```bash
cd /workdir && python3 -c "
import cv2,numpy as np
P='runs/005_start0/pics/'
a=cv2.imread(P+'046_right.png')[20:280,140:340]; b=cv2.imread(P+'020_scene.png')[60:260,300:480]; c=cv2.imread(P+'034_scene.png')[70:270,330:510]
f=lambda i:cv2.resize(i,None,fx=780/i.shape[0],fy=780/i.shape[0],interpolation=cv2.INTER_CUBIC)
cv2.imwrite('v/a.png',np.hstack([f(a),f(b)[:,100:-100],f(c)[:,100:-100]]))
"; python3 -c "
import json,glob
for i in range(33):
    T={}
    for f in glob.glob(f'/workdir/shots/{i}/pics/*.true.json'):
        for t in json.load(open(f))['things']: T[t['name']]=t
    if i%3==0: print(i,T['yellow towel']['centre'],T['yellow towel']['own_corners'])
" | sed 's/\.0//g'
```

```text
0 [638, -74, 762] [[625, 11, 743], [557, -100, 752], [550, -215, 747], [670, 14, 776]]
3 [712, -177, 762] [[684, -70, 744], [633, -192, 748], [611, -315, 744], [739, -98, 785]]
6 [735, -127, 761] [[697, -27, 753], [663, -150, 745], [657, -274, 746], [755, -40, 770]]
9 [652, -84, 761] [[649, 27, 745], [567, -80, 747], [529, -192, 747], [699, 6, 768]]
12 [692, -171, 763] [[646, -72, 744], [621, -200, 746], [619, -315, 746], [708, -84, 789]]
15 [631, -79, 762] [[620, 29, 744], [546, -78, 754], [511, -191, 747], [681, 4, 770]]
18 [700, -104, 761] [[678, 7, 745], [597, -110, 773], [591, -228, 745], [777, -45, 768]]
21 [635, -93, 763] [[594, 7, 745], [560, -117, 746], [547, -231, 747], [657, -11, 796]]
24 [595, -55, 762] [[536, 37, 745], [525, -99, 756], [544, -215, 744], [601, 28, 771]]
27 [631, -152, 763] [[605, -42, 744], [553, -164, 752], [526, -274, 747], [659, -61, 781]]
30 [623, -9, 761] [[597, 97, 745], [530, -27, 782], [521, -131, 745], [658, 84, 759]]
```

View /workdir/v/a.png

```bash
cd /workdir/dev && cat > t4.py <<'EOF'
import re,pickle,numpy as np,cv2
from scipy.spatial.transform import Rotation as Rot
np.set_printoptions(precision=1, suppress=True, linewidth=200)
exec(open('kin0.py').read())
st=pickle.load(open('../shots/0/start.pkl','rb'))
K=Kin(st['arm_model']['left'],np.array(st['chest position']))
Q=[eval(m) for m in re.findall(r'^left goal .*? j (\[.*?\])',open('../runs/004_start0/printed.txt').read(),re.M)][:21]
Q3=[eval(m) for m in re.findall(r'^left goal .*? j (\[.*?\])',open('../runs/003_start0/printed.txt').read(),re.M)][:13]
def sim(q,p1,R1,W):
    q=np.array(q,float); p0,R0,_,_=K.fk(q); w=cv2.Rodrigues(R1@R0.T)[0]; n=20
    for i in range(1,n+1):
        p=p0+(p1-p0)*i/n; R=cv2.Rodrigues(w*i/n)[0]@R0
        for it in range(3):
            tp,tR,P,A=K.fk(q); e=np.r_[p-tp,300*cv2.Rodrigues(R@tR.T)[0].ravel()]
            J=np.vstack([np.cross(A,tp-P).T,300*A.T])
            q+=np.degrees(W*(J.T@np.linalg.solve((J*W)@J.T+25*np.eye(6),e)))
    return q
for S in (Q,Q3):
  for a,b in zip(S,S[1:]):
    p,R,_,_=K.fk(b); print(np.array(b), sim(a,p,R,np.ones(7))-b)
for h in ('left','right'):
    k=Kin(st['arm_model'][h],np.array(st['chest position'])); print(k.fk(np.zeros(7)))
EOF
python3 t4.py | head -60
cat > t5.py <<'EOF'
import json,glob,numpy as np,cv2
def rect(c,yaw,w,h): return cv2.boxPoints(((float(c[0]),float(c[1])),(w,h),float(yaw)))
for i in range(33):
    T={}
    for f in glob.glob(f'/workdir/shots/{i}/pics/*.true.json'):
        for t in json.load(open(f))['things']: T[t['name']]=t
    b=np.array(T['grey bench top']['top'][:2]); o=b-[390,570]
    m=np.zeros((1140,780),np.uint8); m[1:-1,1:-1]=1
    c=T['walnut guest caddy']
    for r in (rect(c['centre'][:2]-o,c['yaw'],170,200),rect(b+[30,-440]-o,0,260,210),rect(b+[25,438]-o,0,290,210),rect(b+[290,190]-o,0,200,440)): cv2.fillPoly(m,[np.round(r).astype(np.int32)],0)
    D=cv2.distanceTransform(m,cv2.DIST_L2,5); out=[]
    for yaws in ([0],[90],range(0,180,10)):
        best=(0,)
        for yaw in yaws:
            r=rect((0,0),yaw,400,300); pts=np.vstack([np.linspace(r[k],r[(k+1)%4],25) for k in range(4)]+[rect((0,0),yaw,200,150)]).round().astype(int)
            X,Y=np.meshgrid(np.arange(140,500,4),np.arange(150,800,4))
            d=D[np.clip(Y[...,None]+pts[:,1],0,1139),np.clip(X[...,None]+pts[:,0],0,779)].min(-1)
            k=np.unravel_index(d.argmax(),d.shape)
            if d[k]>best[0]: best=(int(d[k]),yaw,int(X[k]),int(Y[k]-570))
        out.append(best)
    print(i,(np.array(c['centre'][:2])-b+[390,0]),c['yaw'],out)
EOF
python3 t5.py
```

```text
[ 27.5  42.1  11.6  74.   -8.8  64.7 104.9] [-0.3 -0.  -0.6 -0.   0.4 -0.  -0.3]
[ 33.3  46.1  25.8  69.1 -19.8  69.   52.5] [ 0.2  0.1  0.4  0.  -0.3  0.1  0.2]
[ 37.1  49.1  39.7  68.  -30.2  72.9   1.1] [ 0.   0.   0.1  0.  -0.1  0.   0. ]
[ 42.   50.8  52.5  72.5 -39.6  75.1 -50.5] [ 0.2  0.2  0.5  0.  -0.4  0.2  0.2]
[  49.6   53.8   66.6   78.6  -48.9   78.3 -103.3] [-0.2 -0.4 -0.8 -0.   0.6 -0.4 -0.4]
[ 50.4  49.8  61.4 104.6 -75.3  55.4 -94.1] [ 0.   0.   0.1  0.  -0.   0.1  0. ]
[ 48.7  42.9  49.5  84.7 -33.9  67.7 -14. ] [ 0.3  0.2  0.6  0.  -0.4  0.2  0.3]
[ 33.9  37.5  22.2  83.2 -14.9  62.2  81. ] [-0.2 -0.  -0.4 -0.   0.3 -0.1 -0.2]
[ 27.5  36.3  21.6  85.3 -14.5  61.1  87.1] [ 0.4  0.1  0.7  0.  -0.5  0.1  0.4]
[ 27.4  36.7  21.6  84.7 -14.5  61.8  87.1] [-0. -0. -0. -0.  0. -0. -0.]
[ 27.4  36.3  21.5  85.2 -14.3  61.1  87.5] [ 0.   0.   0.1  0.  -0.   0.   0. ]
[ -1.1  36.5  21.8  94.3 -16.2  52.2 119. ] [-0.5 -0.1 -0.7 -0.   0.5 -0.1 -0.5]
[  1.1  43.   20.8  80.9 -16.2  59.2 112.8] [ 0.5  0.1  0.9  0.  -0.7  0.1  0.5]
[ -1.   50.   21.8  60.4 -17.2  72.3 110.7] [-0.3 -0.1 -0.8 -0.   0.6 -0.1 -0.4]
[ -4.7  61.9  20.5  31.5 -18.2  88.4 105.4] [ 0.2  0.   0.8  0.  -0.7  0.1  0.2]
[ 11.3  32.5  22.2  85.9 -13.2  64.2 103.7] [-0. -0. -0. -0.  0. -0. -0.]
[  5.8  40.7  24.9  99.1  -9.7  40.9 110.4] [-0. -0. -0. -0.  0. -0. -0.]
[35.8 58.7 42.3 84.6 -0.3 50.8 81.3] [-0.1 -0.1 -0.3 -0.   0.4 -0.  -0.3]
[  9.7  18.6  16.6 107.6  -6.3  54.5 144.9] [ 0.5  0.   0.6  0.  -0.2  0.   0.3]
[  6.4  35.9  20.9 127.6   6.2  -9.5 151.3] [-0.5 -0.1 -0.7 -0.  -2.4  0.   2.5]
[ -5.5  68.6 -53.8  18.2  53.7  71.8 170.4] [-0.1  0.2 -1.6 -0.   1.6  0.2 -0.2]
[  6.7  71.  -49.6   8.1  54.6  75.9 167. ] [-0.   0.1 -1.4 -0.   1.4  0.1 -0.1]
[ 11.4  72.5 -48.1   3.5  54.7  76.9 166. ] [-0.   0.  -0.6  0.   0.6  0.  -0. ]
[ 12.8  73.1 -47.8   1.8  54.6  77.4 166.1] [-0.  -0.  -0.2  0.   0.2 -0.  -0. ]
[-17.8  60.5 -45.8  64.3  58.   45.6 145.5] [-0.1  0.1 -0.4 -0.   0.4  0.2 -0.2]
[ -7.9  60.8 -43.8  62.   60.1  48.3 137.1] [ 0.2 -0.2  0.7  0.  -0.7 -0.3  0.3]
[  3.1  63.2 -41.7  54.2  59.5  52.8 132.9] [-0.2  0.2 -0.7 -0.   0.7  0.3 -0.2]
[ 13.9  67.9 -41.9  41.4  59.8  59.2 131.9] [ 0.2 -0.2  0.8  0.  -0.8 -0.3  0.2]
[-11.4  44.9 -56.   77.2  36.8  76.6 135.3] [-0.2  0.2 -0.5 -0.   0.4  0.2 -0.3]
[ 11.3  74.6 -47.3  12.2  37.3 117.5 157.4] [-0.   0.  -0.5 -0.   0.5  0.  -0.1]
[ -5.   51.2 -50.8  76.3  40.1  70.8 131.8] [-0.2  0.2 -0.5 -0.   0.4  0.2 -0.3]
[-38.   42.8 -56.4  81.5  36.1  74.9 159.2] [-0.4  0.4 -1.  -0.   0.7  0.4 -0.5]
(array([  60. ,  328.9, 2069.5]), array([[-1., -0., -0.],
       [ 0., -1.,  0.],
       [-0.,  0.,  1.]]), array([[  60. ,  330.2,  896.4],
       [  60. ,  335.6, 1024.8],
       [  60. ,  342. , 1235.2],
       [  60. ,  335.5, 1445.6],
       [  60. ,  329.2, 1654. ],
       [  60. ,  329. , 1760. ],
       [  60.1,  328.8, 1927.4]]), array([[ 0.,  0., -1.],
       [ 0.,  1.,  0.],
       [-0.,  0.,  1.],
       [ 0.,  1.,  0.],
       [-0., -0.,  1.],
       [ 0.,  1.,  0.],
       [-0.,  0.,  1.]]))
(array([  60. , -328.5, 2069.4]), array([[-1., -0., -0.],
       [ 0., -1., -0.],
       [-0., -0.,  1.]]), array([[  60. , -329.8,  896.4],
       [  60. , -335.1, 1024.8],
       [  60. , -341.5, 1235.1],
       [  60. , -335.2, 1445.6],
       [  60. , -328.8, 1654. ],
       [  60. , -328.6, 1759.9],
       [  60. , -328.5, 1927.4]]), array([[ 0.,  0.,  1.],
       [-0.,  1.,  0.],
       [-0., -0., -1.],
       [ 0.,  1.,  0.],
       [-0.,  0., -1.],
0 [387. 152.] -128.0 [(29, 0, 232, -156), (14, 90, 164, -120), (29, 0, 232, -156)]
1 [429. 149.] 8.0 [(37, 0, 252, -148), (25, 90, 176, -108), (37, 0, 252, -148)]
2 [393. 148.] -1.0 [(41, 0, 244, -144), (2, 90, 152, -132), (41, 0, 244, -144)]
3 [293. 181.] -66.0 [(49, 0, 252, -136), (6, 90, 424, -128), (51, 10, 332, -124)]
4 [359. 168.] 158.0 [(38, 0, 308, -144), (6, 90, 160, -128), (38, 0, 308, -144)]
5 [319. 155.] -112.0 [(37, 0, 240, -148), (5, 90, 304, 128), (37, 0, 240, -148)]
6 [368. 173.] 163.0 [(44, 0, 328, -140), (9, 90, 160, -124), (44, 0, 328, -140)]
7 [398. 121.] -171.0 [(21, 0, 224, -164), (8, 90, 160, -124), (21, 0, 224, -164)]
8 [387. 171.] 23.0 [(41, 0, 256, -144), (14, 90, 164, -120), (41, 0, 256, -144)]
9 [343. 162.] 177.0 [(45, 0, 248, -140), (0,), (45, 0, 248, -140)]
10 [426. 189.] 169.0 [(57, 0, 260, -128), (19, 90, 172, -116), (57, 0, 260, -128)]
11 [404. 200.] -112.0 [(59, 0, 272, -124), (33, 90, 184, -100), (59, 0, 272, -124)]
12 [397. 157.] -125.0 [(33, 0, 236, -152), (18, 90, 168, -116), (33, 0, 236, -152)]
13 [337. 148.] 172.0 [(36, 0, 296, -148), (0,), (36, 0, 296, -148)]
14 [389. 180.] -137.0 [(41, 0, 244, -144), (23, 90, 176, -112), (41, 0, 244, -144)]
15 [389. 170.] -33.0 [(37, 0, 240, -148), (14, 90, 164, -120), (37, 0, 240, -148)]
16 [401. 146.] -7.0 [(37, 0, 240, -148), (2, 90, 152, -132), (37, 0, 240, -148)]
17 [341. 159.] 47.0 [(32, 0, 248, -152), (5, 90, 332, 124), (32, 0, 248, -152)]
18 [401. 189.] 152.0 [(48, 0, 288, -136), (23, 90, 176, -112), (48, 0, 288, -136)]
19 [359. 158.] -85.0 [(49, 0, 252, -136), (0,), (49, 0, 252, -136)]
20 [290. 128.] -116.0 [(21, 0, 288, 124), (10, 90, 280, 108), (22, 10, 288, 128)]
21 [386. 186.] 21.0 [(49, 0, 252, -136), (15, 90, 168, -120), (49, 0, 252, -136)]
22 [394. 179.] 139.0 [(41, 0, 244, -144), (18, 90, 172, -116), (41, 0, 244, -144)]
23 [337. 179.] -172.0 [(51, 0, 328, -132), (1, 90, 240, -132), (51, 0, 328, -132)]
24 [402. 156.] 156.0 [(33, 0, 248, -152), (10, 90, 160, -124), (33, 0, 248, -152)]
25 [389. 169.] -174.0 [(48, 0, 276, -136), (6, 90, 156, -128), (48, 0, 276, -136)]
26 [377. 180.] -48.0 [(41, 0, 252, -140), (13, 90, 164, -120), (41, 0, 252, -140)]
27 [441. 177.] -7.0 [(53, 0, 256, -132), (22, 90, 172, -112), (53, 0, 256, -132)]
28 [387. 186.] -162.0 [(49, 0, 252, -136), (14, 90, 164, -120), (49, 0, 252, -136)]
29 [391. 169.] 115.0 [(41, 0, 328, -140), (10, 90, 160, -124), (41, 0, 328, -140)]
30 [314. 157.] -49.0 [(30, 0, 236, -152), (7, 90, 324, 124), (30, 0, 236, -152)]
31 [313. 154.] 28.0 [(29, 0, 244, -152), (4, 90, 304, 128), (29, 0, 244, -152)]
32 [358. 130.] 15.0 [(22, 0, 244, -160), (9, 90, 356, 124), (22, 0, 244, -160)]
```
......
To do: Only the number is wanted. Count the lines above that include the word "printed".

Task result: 2